В трубке послышались треск и шорохи — студент тащил к моему приятелю телефон. Но, очевидно, все-таки не хватило провода, потому что в трубке послышался далекий голос Теплова: «Вовочка, беги скорее в наш отдел, ты мне нужен, как мужчина».

Я понял, что случилось что-то экстраординарное и, не обращая внимания на косые взгляды своего начальника, побежал. Дверь отдела малакологии была закрыта. Я постучал.

— Это Вовочка, открой ему, — раздался из-за двери приглушенный голос Теплова.

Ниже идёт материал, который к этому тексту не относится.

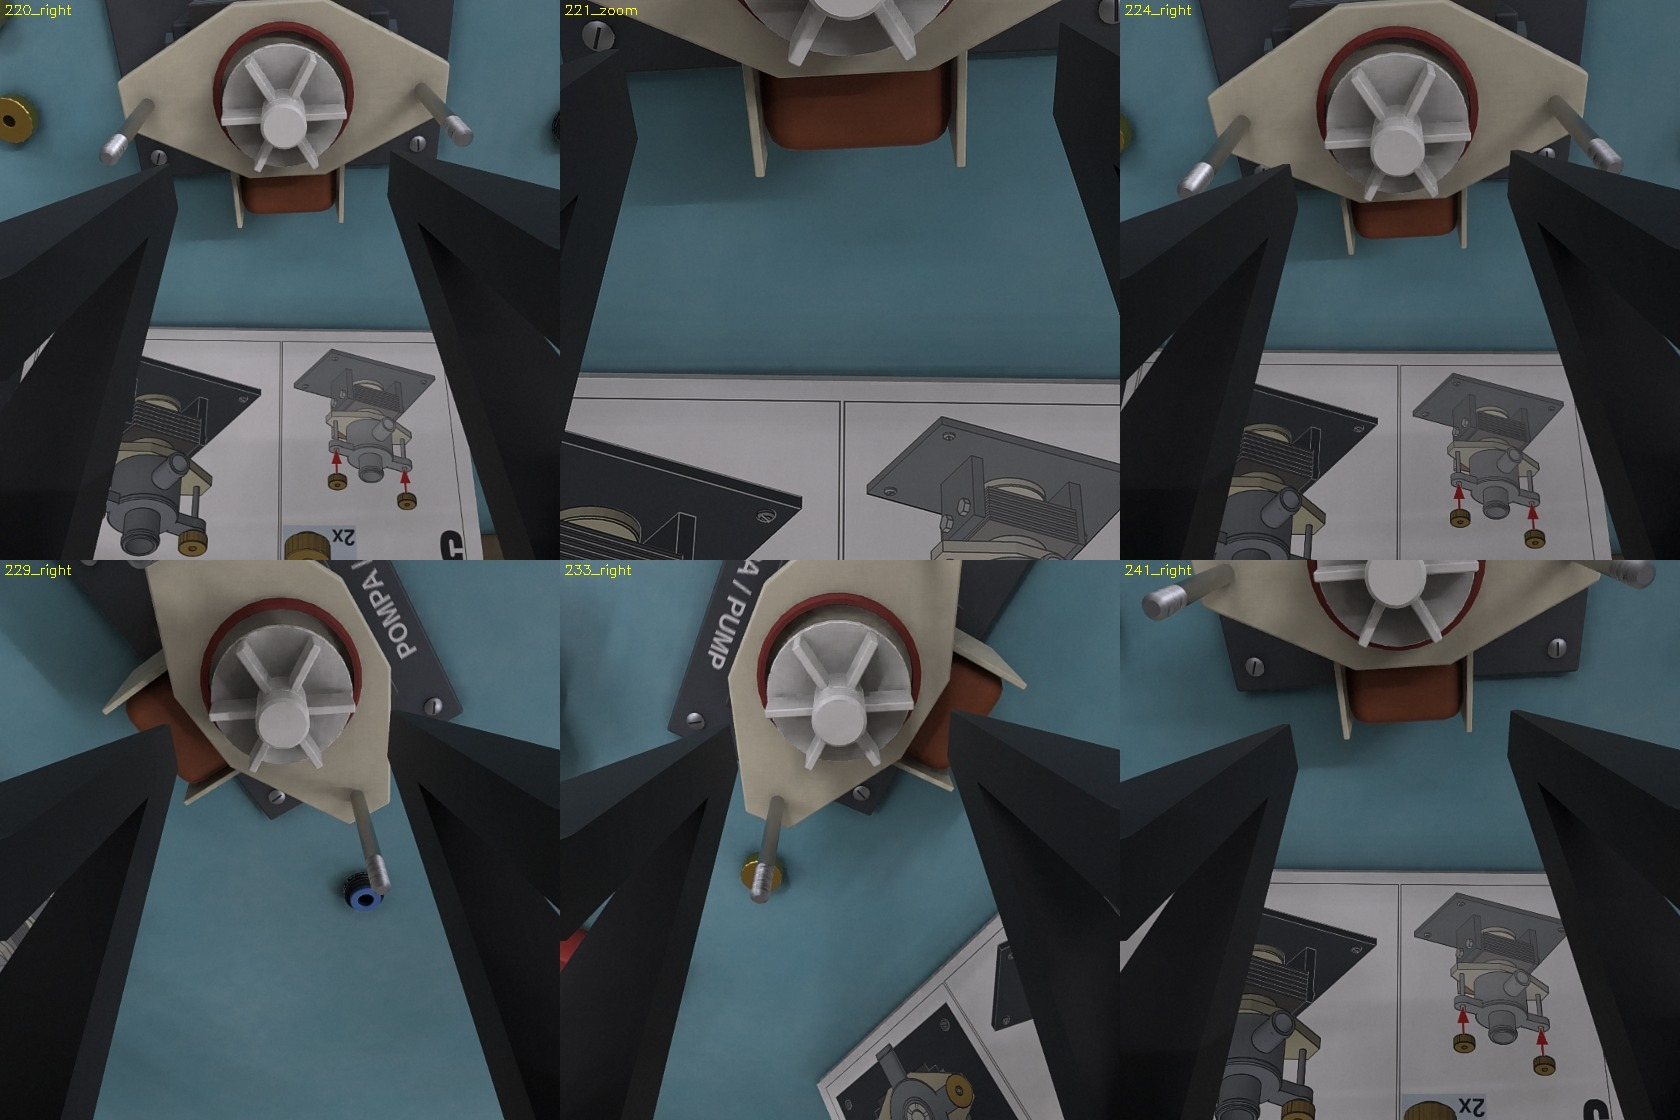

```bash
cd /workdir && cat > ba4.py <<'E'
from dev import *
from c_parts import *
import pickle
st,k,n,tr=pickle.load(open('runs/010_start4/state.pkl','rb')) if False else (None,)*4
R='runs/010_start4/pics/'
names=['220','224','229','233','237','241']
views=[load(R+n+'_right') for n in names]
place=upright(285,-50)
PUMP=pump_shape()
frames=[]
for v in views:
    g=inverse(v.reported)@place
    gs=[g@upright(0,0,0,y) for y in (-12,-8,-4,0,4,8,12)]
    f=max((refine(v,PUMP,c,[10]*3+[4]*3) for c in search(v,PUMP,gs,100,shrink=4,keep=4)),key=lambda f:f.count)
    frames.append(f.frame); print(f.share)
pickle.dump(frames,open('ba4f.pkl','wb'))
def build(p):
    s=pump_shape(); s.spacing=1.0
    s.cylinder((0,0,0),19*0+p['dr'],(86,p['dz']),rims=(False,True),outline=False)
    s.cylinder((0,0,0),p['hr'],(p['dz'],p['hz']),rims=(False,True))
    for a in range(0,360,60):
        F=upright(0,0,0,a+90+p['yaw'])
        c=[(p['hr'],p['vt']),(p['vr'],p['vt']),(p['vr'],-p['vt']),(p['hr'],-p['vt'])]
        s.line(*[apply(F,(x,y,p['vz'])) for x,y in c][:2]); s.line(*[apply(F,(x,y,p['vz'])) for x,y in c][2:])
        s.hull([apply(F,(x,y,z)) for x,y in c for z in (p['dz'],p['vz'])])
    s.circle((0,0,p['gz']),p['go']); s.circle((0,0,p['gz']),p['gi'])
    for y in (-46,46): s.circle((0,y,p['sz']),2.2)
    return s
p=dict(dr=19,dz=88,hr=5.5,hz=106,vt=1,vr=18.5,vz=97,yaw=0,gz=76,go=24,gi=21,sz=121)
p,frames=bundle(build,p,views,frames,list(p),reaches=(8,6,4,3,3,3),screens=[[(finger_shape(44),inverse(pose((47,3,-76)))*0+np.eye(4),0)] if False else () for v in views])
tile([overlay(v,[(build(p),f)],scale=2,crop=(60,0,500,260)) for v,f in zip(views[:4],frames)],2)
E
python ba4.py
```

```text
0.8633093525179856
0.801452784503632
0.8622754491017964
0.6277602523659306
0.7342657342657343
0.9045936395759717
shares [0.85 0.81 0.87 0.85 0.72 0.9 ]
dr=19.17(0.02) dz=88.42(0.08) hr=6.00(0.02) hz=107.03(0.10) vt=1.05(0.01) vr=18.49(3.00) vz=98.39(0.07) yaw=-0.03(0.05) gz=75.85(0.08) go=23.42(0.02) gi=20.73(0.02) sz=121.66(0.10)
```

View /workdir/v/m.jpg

Щелкнул замок и дверь открылась. На пороге стоял двусмысленно улыбающийся смазливый студент. Я зашел в Юрин кабинет. Хозяина отдела малакологии нигде не было видно.

— Я здесь, Вовочка, — раздался из угла голос Юры.

Я наконец заметил, что стол, стул, книжные полки были сдвинуты на середину комнаты. Сам Юра стоял в коленно-локтевой позиции на полу, лбом упершись в угол комнаты.

Юра оглянулся через плечо. Лицо у него было страдальческое.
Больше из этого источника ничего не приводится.